Hacker News new | ask | show | jobs
by HL33tibCe7 500 days ago
I feel like Rust just isn’t stable or mature enough as a language for moving Linux towards it to make sense.

Currently feels like you need a PhD in programming languages to use it effectively. Feels like Haskell in many ways.

6 comments

With all due respect I question how much experience you actually have with Rust. It's nowhere close to being as difficult a language as you describe.

Rust got popular in part because it made systems programming easier, simpler and more fool-proof than the existing alternatives (C, C++) for those coming from languages like Python, Ruby and Java. As someone whose primary experience is in Python, I never found Rust abnormally difficult to pick up, whereas Haskell is (and remains) entirely alien to me. Sure, lifetimes can get messy, but it's much easier to have the compiler hit me on the head when I'm doing something dumb than to spend 2 days figuring out how to use Valgrind and the other half-dozen different static analyzers. I don't need to devote 100% of my mental effort to be able to write reliable code that's not going to blow up later in subtle ways.

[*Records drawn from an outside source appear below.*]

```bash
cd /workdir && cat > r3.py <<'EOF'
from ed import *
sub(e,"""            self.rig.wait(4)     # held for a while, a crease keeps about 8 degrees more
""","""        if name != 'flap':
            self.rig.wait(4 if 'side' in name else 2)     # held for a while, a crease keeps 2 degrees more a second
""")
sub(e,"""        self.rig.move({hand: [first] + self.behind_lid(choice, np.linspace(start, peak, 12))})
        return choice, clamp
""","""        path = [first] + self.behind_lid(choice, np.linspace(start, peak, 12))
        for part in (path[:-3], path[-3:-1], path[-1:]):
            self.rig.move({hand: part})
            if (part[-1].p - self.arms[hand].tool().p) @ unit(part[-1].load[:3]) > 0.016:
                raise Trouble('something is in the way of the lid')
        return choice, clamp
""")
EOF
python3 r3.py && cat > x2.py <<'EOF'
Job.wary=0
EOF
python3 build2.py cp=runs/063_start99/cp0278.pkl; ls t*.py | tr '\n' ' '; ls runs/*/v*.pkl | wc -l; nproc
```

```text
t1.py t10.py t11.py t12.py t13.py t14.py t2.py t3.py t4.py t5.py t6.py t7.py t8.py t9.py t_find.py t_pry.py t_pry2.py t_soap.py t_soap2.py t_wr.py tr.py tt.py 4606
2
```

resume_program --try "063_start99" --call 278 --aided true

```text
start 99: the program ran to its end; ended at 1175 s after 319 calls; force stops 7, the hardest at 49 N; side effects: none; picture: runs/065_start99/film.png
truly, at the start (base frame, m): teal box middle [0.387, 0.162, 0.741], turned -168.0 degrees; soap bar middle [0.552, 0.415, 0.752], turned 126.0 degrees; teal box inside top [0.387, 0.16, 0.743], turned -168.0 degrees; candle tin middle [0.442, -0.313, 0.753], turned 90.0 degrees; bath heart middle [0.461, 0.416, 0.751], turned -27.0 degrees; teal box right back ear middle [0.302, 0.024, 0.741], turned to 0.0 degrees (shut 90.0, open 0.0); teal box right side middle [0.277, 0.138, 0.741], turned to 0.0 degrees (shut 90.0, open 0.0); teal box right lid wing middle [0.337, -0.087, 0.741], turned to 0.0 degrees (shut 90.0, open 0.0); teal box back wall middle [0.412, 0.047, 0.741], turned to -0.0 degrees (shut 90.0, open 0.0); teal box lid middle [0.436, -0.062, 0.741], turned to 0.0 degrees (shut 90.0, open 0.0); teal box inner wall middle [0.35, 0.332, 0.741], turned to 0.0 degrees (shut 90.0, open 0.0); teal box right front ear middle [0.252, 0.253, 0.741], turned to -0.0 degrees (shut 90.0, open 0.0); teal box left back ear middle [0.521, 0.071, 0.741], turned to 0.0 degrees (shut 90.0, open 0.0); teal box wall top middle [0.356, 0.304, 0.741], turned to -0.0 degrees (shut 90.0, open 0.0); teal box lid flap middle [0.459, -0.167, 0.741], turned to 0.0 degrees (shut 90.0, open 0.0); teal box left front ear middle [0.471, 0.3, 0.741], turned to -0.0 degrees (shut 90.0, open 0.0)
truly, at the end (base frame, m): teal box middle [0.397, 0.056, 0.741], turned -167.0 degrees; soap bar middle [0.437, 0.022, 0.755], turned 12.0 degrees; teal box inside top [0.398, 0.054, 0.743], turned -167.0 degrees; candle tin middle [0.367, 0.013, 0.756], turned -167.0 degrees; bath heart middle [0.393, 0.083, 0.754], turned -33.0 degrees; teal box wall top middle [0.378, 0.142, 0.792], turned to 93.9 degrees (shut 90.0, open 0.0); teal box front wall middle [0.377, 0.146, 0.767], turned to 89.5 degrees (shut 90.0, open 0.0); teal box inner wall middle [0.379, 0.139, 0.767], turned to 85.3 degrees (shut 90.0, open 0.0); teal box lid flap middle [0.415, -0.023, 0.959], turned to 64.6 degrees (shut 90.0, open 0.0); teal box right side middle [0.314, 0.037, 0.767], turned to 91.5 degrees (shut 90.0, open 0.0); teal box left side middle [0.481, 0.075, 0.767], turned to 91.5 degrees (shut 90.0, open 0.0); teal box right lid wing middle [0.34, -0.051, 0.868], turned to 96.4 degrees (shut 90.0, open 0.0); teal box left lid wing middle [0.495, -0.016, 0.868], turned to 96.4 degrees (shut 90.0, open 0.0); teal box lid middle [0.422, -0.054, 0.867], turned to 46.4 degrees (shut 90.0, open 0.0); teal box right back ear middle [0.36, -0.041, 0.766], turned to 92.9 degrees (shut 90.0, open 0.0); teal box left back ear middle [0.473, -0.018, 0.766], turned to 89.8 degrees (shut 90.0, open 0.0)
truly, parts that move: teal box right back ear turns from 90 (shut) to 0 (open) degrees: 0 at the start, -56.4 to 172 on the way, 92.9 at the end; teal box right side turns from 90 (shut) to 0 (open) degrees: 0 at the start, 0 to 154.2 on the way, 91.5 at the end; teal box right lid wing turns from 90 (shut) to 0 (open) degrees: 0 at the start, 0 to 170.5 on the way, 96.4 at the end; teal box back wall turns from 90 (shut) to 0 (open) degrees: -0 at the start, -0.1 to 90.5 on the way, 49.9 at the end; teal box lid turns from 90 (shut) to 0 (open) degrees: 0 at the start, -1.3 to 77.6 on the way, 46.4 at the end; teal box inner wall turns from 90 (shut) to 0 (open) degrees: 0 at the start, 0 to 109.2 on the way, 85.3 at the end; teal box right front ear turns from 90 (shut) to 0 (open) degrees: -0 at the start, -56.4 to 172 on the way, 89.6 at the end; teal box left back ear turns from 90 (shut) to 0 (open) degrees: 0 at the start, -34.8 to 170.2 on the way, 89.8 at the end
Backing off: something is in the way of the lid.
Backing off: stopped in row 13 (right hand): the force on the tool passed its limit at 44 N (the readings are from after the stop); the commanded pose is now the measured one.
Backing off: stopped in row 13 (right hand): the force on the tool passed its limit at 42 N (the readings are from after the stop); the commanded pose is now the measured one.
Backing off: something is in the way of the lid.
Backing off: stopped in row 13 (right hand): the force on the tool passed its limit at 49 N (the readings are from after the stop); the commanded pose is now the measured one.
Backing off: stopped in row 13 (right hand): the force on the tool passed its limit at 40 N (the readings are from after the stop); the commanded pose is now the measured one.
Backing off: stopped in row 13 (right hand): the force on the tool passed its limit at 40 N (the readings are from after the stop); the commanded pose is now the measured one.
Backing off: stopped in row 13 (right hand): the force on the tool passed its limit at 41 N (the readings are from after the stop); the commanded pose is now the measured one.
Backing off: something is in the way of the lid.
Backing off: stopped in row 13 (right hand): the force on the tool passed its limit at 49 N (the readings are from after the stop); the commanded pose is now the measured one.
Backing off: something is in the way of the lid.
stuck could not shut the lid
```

I feel crazy when I read comments like that about Rust. C is much, much harder than Rust. C is absolutely crazy difficult. Fairly simple to learn, but incredibly hard to actually write correctly. Rust is much, much easier. The learning curve isn't that hard. One week and you can be fairly productive with it.
Kernel programming is probably one area you don’t need to optimize for newbie programmers to jump in like the web
I'm not sure lowering the barrier to contribute Linux kernel code is a great argument for C. It sounds like contributing code that doesn't segfault often still requires a PhD.
> Currently feels like you need a PhD in programming languages to use it effectively.

I've learned it because it was easier than C++ or even C. Yes you can learn C quickly, but you need much longer time than for rust to use it properly.

Also I do not have PhD not even CS degree and it was not hard. You should try it.

Rust and Haskell are completely different languages so I don't really agree here. Haskell doesn't have the features (lifetimes, ownership) that make Rust "hard" and Rust lets you have mutable states and procedural code.

Rust is also quite stable and mature by now, I'm not sure what example or reason you're using to say otherwise.

Rust and Haskell are difficult for completely different reasons. Rust is difficult for roughly the same reasons C++ is difficult.
I must protest - putting any language on par with C++ level of difficulty is unfair to C++. (Let's exclude malbolge and its relatives for a second)
I agree that rust is much less difficult than C++. But the things that are difficult about Rust are also difficult about C++… just less difficult, because the compiler helps you with them.